Under Legal Pressure, Dallas Suburb Permits Church Build
Allie Martin and Jenni Parker, AgapePress

A small Hispanic congregation will be able to construct a place of worship in one Texas city after officials backed down from an earlier ruling, which forbade the church to move ahead with building plans. It was back in 1997 when the Templo La Fe Worship Center purchased land for a sanctuary in the Dallas suburb of Balch Springs. Earlier this year the city denied a special-use permit for the church, claiming the plans violated zoning regulations.  However, Liberty Legal Institute, an organization that specializes in defending religious freedom and First Amendment rights, filed a lawsuit against the city on the church's behalf. Under pressure, the city council reversed its decision and granted the church its permit.
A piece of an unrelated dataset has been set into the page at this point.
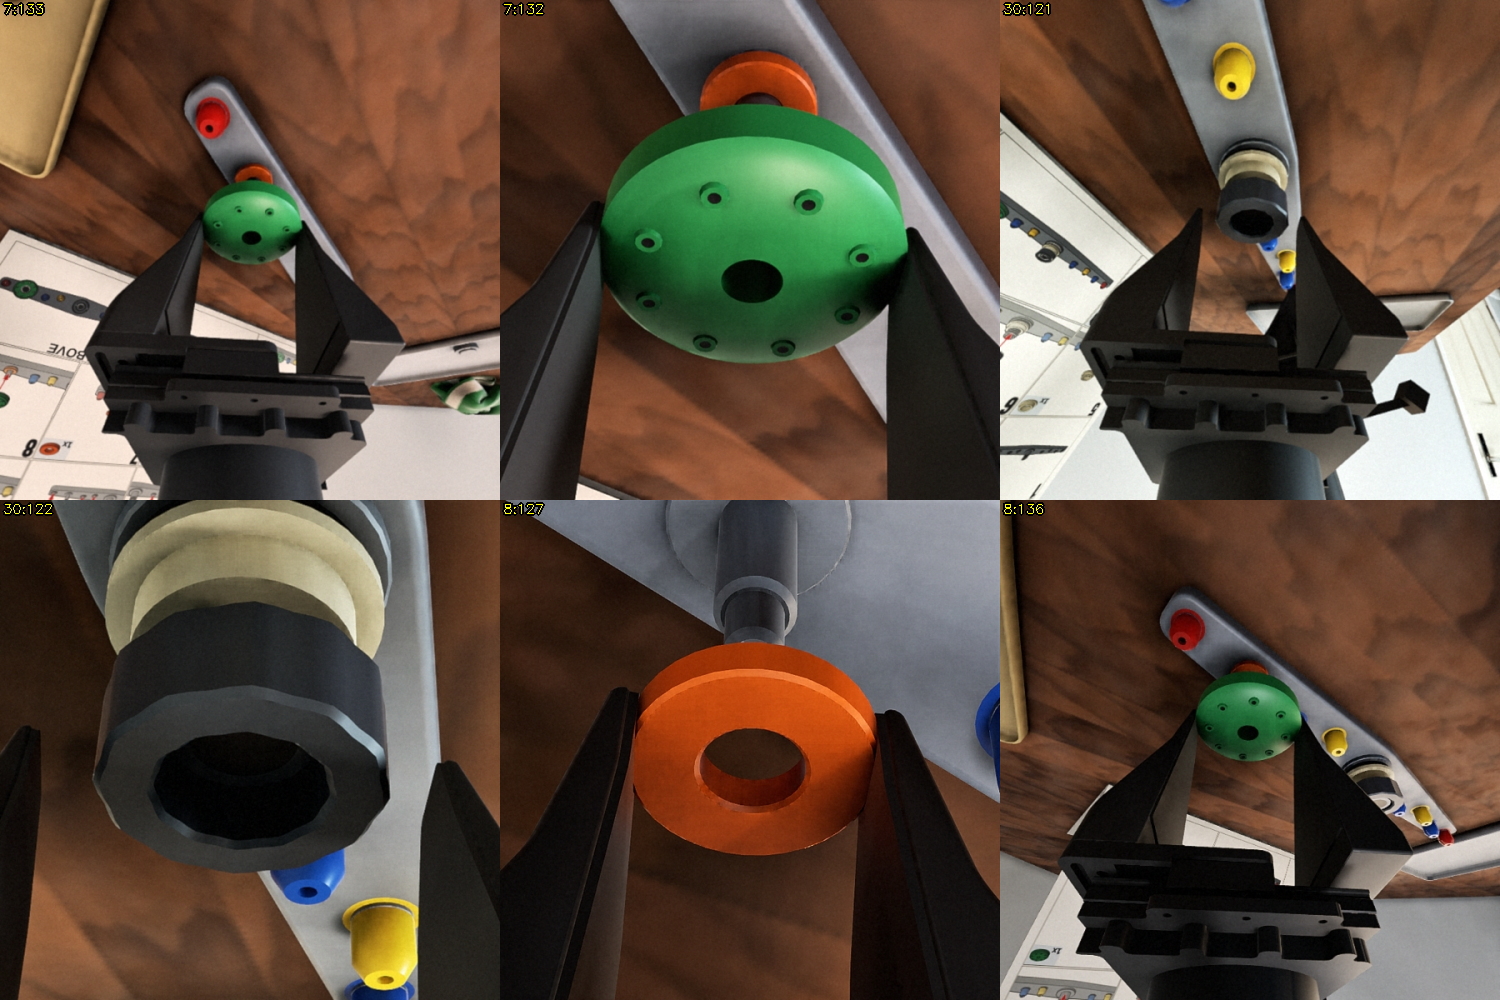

Liberty Legal's director of litigation, Hiram Sasser, notes that Templo La Fe filed its complaint in June 2004, charging that the city wrongfully used its zoning regulations to deny the congregation the right to build a church on land it had bought in 1997. When the city initially failed to comply with the demands of the suit, the U.S. Department of Justice got involved and opened its own investigation into the case. Sasser is pleased that Department of Justice was willing to act in defense of the congregation's constitutional rights and grateful to have a Justice Department that is willing to defend Americans' religious freedom.